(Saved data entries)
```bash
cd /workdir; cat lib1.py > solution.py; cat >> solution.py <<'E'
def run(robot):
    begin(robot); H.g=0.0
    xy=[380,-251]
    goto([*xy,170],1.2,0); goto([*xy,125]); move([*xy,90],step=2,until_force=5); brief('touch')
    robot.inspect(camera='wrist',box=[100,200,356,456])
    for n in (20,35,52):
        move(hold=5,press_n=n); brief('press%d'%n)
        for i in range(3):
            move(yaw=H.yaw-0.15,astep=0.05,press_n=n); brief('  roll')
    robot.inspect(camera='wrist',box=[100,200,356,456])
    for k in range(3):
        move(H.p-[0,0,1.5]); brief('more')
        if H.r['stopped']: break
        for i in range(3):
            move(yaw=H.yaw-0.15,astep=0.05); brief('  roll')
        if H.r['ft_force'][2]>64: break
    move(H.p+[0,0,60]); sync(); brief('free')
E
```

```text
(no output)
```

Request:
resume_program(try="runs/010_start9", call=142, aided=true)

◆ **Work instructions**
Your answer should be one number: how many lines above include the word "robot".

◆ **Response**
4